Ele alegou que a renda veio de lucros e dividendos de duas de suas empresas, o que, segundo disseram os investigadores em documentos, é “uma fantasia”.

De acordo com os advogados da Reag, a riqueza de Mansur cresceu “em alinhamento” com a expansão da gestora, e as empresas citadas como fonte de sua renda são holdings sem receita operacional utilizadas para fins de planejamento patrimonial.

A polícia cumpriu mandados de busca e apreensão na Reag, naquela que se tornou a maior operação contra o crime organizado da história do Brasil. As autoridades desmantelaram a lavagem de dinheiro, congelando fundos de investimento envolvidos e realizando buscas em empresas por todo o país.

Mourad está foragido, enquanto a Reag enfrenta as consequências negativas para sua reputação.

Dias após a operação, Mansur, cuja casa foi alvo de buscas, renunciou ao cargo de presidente do conselho da Reag e concluiu a venda de sua participação na empresa em outubro.

A nova gestão da Reag está reduzindo o tamanho da empresa e vendendo alguns ativos.

A empresa mudou-se para um endereço mais modesto e adotou o nome Arandu Investimentos, palavra indígena que significa “sabedoria” ou “tempo de escutar”.

As investigações sobre Mansur estão em andamento. A Polícia Federal confiscou seu telefone celular no início de outubro.

Expansão do PCC na Faria Lima

A expansão do PCC para o mercado de capitais abalou o mundo financeiro brasileiro.

Executivos se preparam para novas regulamentações, enquanto investigadores olham mais de perto o setor de fundos de investimento do país, com quase US$ 2 trilhões em recursos sob gestão, para determinar se outros estão envolvidos.

“Hoje, posso proteger meus ativos aqui no Brasil”, disse Meng. “Não preciso de um paraíso fiscal.”

No Brasil, as instituições financeiras são obrigadas a verificar a identidade de seus clientes e a origem de seus recursos, em conformidade com as práticas globais de Know Your Client, ou Conheça Seu Cliente.

A falha ao cumprir com essa obrigação na relação com o grupo de Mourad foi “estarrecedora”, escreveram as autoridades em documentos obtidos pela Bloomberg News.

A Comissão de Valores Mobiliários (CVM) disse que está “modernizando constantemente suas regulamentações e supervisão”, mas não quis comentar situações específicas.

A Anbima disse que os fundos sob investigação são “casos isolados” em um setor que abrange mais de 32.000 fundos.

Gestores de fundos afirmaram que reguladores como a CVM não possuem as condições e os recursos necessários para pegar os criminosos, enquanto autoridades governamentais insistem que os fundos exclusivos precisam ser mais transparentes e podem ser facilmente explorados.

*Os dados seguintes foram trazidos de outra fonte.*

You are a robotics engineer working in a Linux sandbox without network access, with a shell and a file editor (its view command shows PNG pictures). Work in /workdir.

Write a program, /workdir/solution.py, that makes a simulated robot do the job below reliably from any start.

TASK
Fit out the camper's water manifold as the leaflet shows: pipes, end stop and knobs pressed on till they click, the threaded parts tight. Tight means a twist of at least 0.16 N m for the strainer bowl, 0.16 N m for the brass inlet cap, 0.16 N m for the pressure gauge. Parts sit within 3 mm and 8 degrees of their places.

Uma recente alteração na legislação reduziu a vantagem tributária do instrumento, mas ele continua popular entre os investidores.

Os fundos exclusivos tem mais de R$ 358 bilhões em ativos no Brasil.

Para o presidente Luiz Inácio Lula da Silva, a investigação revela o desafio de conter uma quadrilha que fatura centenas de milhões de dólares com o tráfico de drogas para a Europa. Já para o setor financeiro, o caso expõe tensões crescentes, exemplificadas pelo colapso do Banco Master.

Embora o governo brasileiro tenha intensificado a fiscalização das fintechs desde então, alguns fundos de investimento continuam sendo um veículo tentador para o submundo, disse Roberto Uchôa, ex-policial federal e atual membro do Fórum Brasileiro de Segurança Pública.

“Agora eles conhecem o caminho”, disse ele. “Uma porta foi fechada, mas eles vão abrir outra.”